The implied power dynamic between traveller and host nation does not fall into post-colonial West and previously colonised East. Instead, a new power dynamic was evident in writing from both hemispheres, as a preoccupation with relaxation and luxury indicates that the implicit power that accompanies the privilege of leisure travel is a factor. The agenda of wealth and success among the emerging economies of Asia in the late 20th and early 21st centuries is reflected in the texts examined here.

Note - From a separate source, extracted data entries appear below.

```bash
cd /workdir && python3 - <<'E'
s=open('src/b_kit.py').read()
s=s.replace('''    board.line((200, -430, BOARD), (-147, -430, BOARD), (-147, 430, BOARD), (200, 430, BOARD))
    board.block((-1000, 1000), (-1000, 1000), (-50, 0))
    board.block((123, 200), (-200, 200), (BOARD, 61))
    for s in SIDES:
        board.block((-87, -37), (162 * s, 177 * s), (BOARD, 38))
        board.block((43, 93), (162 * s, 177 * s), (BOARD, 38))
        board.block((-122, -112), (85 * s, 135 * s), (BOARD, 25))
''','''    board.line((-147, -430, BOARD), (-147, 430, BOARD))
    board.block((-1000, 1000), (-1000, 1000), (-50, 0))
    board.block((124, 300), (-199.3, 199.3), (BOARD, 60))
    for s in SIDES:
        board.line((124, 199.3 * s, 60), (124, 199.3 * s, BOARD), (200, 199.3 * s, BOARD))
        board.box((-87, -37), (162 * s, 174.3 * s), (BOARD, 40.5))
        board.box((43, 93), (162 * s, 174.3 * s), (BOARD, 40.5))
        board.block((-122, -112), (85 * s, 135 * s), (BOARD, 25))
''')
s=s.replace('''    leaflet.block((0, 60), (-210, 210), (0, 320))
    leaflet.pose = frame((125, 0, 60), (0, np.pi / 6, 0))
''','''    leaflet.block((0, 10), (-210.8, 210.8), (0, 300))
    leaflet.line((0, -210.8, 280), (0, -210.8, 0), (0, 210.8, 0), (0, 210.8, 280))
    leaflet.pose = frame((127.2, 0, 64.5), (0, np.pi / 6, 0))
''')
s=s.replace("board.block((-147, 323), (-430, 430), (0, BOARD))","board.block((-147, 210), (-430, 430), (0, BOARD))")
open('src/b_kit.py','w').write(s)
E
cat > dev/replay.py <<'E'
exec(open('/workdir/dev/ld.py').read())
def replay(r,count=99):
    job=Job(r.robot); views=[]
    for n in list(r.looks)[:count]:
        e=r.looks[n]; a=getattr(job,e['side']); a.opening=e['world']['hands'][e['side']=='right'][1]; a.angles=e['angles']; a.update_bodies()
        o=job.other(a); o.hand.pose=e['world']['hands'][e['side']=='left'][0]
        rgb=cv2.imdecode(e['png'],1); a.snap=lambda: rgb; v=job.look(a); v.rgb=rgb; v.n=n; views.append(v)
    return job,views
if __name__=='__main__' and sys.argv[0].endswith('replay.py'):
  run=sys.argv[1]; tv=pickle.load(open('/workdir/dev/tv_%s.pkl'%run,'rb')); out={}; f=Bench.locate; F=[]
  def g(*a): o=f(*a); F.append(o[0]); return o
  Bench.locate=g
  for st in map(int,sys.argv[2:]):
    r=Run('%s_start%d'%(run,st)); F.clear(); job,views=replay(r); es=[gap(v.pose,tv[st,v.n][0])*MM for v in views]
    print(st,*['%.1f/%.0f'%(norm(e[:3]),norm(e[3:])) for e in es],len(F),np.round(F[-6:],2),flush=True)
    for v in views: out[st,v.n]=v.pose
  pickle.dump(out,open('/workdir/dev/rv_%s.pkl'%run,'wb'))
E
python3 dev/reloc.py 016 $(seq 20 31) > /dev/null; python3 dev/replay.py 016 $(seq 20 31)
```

One limitation of this article is that it looks only at English-language texts, and different results might be observed in, for instance, Japanese or Korean travel journalism. While this article set out to look at travel journalists’ imaginings of independent versus connected tourists, one significant finding was the role of culture and geography. Independent travel is not uniquely seen in Western journalism, but connected tourism tropes were primarily observed in Asian travel journalism. This finding conforms to the ideas of allocentric and idiocentric cultures (Hofstede, 1980; Triandis et al., 1988a). In this case, the ‘connected’ tourist is less concerned with their own experience as being unique to them and more concerned with it conforming to a replicable tourist experience that can be shared. This offers a new understanding of what tourism – and travel journalism – is, as tourist figures from Asia to the West are growing and China is now the leading tourism source market (UNWTO, 2014), and the number of Asian visitors within Asia increases (Sofield, 2000).
Travel journalists now compete with travel bloggers, posts on Facebook and online user review sites (OURS) such as TripAdvisor, along with other, usually free, sources of information and inspiration. Their need to connect with the reader, which means imagining them correctly, becomes more important. As travel journalism is essentially consumerist and often created to attract advertising (Hanusch and Fürsich, 2014), there is a commercial imperative for the imaginary traveller to be true to life. Fortunately, the traveller is increasingly visible in online user-generated content, and analysis of blogs and reviews on OURS written by travellers from the publication’s target audience can illuminate what real – as opposed to imaginary – travellers want and do. This is a rich area for future research. As journalism leaves its geographical limitations of print and ventures onto a global stage provided by the Internet where readers may no longer be as homogeneous as in the days of national media, journalism may want to reimagine its travellers.
Footnotes
Declaration of Conflicting Interests
The author(s) declared no potential conflicts of interest with respect to the research, authorship, and/or publication of this article.
Funding
The author(s) disclosed receipt of the following financial support for the research, authorship, and/or publication of this article: This study was funded by a Start-Up Grant from Nanyang Technological University.